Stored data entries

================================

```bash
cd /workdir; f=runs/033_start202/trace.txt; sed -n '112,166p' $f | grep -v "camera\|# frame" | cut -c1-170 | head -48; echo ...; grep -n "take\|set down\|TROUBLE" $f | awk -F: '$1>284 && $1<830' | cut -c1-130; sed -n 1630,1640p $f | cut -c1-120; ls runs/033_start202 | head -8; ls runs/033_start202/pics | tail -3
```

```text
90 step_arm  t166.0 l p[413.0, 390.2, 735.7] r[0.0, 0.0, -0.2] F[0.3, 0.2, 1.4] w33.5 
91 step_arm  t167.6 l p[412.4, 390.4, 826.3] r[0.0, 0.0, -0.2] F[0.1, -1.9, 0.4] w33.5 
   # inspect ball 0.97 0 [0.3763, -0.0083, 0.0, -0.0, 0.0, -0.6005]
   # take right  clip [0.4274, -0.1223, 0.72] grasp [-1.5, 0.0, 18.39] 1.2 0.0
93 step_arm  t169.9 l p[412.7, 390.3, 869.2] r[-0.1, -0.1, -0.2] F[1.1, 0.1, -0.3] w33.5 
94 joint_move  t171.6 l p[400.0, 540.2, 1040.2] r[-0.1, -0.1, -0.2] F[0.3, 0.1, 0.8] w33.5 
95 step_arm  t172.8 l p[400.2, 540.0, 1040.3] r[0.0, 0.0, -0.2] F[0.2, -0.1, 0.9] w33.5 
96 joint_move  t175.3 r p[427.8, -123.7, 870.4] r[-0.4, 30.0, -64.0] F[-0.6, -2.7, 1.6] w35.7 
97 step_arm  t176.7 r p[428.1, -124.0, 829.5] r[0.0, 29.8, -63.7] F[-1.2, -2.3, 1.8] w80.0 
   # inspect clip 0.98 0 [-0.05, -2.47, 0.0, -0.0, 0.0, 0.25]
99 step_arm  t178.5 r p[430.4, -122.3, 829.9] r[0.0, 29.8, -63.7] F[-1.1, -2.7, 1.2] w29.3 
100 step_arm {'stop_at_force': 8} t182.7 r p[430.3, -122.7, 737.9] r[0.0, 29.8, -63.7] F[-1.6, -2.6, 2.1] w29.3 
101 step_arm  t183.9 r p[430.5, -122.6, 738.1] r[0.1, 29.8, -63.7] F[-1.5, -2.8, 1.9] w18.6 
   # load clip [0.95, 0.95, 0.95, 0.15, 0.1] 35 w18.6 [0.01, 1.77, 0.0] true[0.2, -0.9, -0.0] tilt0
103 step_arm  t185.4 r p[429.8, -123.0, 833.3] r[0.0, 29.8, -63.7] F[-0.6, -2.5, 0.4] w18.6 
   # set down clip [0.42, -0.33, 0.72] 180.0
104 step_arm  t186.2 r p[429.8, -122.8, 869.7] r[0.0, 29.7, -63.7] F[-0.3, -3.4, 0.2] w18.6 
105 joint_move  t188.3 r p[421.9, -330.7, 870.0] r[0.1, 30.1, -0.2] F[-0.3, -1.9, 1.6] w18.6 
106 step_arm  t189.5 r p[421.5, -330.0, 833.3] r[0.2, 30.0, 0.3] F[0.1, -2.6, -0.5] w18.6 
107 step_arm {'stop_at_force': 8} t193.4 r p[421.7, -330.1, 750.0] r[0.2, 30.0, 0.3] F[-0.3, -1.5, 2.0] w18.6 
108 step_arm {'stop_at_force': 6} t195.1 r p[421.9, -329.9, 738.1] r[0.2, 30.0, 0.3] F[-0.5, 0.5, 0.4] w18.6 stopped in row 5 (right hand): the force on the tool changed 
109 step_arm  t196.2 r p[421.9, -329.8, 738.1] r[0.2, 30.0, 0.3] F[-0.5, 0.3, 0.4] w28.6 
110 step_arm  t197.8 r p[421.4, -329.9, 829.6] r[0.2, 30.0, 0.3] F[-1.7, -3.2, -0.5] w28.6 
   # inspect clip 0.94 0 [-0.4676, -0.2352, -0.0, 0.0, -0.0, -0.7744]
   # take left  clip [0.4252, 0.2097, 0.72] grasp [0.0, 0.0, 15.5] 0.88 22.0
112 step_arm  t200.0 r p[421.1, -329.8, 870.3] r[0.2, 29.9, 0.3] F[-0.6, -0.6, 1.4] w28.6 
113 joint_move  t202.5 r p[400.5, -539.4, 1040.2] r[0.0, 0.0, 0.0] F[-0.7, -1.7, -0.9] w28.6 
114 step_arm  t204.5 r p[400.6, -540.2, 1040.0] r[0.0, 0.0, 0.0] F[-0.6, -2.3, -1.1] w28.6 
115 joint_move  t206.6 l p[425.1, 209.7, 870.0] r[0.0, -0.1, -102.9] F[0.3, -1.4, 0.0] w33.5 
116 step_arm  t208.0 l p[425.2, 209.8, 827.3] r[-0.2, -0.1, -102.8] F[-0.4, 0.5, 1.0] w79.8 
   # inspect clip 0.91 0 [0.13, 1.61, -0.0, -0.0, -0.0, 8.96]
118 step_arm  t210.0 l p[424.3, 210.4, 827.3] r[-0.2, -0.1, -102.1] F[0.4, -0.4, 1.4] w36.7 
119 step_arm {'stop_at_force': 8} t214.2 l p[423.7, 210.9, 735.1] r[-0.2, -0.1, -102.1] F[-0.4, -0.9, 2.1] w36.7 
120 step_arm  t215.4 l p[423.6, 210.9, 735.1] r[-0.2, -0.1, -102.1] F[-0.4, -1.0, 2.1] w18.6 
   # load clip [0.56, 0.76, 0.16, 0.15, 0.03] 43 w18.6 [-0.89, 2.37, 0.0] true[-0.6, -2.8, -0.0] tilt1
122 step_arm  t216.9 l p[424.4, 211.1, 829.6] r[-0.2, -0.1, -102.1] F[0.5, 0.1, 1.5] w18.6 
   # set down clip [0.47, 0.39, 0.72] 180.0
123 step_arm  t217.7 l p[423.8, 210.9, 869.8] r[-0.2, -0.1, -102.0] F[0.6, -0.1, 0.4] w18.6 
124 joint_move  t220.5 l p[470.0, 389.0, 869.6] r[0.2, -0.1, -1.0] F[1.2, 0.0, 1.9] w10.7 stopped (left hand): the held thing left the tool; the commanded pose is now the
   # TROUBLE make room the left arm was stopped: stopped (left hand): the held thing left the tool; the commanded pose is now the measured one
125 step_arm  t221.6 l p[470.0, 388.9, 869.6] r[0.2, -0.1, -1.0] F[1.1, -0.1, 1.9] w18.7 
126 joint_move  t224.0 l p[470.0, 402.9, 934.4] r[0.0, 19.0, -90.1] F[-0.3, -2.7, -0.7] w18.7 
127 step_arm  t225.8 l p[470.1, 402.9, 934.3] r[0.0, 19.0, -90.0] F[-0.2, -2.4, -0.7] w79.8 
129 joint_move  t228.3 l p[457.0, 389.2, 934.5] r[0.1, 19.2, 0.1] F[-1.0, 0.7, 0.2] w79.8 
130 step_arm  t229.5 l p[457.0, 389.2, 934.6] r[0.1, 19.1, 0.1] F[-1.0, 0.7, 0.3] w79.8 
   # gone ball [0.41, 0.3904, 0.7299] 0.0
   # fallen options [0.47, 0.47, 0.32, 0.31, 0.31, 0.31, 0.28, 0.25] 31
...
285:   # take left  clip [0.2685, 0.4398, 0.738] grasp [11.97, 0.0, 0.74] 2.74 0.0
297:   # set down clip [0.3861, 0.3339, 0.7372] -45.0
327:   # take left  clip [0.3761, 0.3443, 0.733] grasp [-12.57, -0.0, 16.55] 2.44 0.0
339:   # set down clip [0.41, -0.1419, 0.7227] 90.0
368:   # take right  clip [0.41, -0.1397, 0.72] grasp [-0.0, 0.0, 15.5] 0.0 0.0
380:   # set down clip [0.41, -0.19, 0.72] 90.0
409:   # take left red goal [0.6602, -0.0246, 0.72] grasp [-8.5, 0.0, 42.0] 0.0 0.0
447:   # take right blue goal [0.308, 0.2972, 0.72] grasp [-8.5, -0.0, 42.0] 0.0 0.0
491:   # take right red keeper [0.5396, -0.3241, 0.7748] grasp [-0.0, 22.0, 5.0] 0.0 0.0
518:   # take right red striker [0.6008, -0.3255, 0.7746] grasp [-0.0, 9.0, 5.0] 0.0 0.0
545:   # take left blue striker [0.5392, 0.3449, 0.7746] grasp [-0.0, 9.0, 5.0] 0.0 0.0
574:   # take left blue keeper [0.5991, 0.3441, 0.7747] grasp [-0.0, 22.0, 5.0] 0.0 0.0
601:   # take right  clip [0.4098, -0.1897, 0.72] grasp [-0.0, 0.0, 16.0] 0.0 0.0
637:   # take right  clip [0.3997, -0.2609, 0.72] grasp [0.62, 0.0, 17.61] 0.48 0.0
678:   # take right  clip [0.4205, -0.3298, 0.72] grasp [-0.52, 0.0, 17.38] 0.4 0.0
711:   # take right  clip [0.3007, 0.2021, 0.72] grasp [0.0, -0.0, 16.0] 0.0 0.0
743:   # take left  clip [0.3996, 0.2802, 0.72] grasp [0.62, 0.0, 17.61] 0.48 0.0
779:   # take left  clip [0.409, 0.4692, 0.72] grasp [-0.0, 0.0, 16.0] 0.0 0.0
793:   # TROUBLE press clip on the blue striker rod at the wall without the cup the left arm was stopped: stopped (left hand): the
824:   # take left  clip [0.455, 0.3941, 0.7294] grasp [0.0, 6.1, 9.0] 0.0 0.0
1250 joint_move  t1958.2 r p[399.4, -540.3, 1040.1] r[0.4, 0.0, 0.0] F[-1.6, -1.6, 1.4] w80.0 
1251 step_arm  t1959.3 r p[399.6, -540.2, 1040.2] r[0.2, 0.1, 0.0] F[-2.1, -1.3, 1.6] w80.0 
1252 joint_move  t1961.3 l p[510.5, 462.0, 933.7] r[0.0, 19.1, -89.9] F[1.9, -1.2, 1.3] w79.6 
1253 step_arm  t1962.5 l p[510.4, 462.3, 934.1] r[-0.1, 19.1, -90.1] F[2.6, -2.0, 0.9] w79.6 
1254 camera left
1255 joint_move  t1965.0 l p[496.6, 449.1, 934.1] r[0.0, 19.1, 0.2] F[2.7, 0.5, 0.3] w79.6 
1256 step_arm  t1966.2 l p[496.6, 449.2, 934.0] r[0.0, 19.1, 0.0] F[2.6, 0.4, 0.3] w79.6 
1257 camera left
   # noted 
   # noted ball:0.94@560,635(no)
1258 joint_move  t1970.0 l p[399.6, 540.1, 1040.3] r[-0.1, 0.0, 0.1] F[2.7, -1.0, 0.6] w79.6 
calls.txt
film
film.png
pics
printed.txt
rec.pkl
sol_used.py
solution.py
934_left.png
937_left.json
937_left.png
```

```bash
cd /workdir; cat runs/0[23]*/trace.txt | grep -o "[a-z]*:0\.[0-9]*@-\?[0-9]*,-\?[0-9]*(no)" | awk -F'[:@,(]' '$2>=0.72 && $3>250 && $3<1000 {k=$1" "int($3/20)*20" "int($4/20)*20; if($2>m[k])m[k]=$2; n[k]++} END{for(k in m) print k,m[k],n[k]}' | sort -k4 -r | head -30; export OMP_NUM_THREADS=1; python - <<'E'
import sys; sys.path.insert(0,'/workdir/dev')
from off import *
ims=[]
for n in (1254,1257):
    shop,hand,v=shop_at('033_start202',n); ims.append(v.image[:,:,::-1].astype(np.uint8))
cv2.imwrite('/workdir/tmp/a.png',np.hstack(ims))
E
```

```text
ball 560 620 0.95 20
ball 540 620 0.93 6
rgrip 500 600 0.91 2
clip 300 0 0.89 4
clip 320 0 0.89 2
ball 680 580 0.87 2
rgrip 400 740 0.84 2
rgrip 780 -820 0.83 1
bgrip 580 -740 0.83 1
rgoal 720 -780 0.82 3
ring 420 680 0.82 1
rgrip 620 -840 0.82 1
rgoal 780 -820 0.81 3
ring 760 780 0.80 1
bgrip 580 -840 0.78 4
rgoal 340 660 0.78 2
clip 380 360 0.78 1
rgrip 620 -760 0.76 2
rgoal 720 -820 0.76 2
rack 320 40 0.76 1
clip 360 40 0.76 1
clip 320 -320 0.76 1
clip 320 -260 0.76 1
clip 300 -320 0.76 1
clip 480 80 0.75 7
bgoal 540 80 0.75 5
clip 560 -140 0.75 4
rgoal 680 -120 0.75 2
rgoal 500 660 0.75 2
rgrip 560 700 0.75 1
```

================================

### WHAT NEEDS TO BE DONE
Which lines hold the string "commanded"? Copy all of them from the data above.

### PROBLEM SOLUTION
124 joint_move  t220.5 l p[470.0, 389.0, 869.6] r[0.2, -0.1, -1.0] F[1.2, 0.0, 1.9] w10.7 stopped (left hand): the held thing left the tool; the commanded pose is now the
   # TROUBLE make room the left arm was stopped: stopped (left hand): the held thing left the tool; the commanded pose is now the measured one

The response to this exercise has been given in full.